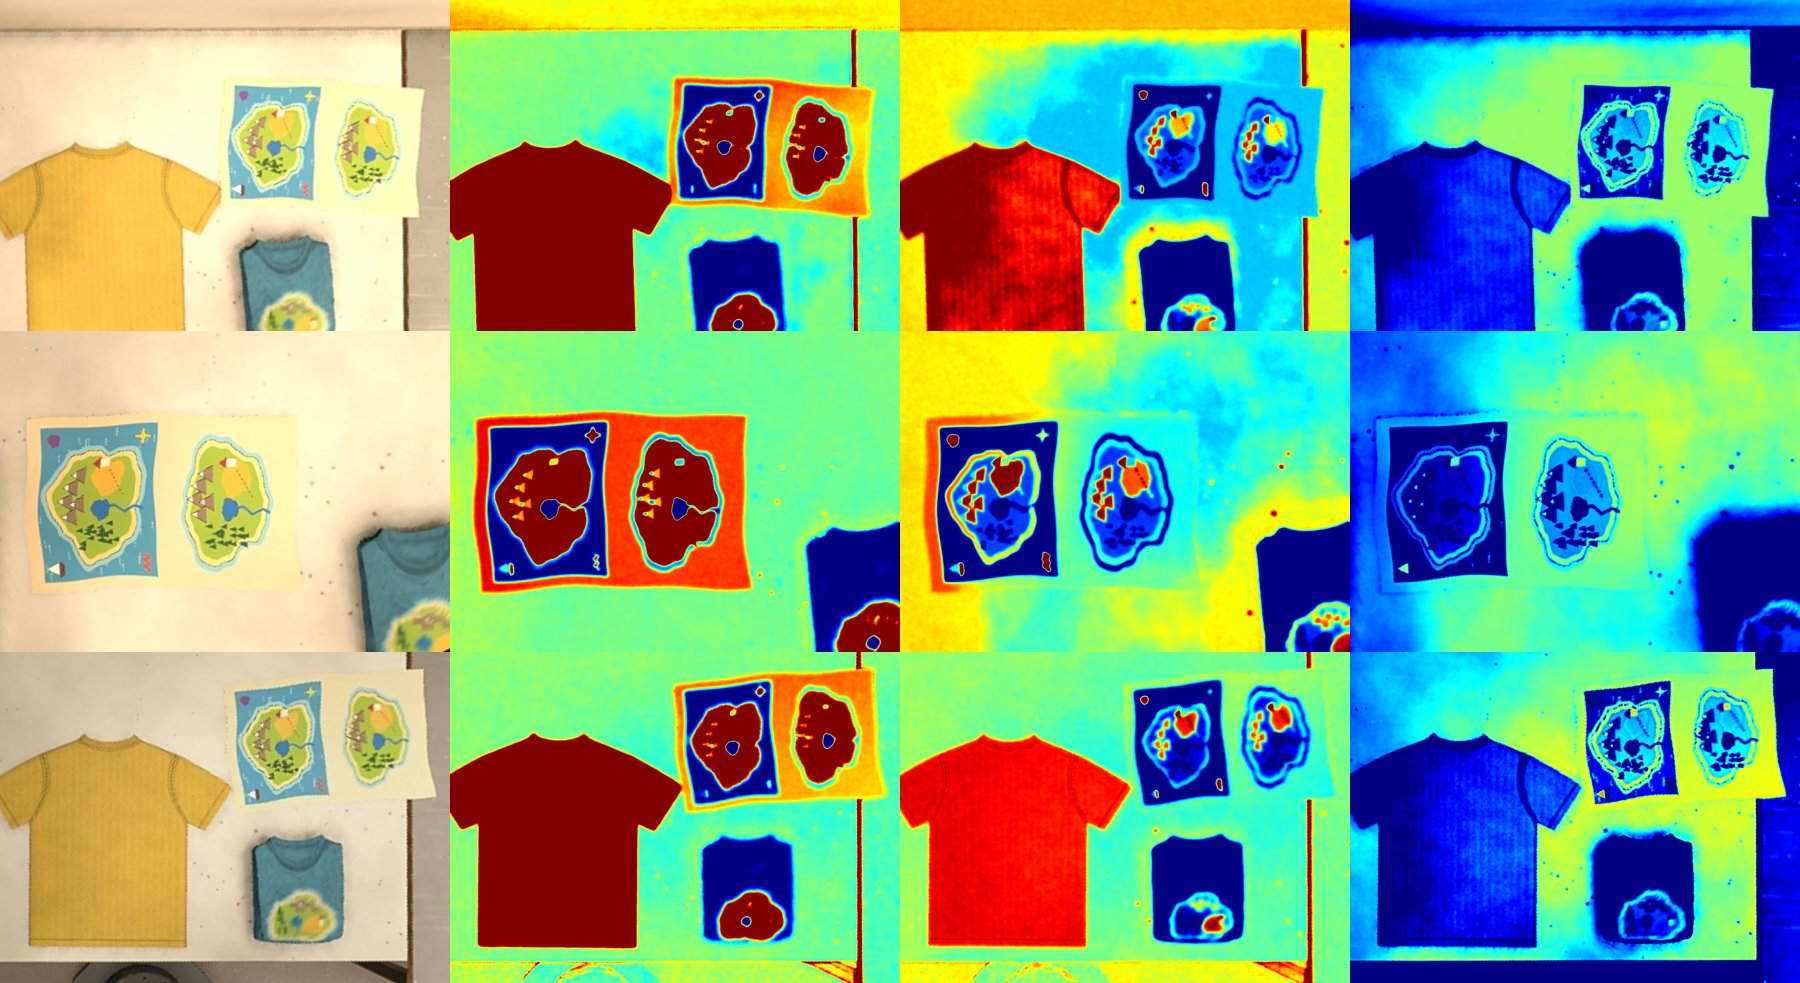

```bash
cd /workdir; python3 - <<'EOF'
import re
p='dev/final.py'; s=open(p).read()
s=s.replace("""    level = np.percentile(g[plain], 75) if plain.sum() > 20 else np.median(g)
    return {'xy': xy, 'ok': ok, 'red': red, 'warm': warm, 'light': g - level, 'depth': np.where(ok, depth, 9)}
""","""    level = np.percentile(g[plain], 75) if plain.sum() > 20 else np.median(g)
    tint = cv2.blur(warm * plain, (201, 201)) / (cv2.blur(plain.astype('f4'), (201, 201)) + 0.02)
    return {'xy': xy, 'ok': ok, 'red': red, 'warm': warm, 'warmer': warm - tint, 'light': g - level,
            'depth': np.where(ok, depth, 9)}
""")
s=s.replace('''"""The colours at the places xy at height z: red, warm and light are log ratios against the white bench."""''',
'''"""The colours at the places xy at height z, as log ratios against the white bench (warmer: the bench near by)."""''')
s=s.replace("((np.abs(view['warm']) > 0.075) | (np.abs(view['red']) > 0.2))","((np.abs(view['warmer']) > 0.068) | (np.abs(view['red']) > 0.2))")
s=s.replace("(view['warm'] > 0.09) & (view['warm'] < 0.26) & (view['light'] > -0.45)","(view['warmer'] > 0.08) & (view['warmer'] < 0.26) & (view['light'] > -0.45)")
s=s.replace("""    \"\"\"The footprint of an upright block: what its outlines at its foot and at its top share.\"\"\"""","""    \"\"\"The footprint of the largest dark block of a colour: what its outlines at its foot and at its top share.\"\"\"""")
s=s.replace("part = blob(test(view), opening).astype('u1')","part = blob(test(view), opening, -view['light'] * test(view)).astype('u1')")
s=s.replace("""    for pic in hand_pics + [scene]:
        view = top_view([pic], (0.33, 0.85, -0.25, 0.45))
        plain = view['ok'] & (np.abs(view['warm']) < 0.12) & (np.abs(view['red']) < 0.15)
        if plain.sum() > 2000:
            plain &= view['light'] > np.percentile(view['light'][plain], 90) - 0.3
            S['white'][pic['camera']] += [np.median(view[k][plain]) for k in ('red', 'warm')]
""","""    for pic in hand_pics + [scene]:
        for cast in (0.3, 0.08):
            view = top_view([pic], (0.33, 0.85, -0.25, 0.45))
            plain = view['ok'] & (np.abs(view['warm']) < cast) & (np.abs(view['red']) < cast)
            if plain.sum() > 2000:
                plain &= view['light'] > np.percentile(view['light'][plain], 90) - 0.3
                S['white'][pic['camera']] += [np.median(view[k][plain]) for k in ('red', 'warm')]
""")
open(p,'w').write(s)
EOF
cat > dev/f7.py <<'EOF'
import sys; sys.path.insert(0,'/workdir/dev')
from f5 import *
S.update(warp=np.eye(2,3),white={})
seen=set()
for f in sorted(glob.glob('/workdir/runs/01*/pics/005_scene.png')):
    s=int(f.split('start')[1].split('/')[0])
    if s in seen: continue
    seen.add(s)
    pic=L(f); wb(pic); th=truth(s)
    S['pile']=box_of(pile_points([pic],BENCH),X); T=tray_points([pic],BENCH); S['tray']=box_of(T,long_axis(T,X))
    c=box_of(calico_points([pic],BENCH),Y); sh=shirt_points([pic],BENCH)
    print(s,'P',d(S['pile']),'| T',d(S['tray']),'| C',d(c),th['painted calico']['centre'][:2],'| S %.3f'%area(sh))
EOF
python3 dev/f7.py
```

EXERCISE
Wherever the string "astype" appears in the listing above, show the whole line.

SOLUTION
    tint = cv2.blur(warm * plain, (201, 201)) / (cv2.blur(plain.astype('f4'), (201, 201)) + 0.02)
s=s.replace("part = blob(test(view), opening).astype('u1')","part = blob(test(view), opening, -view['light'] * test(view)).astype('u1')")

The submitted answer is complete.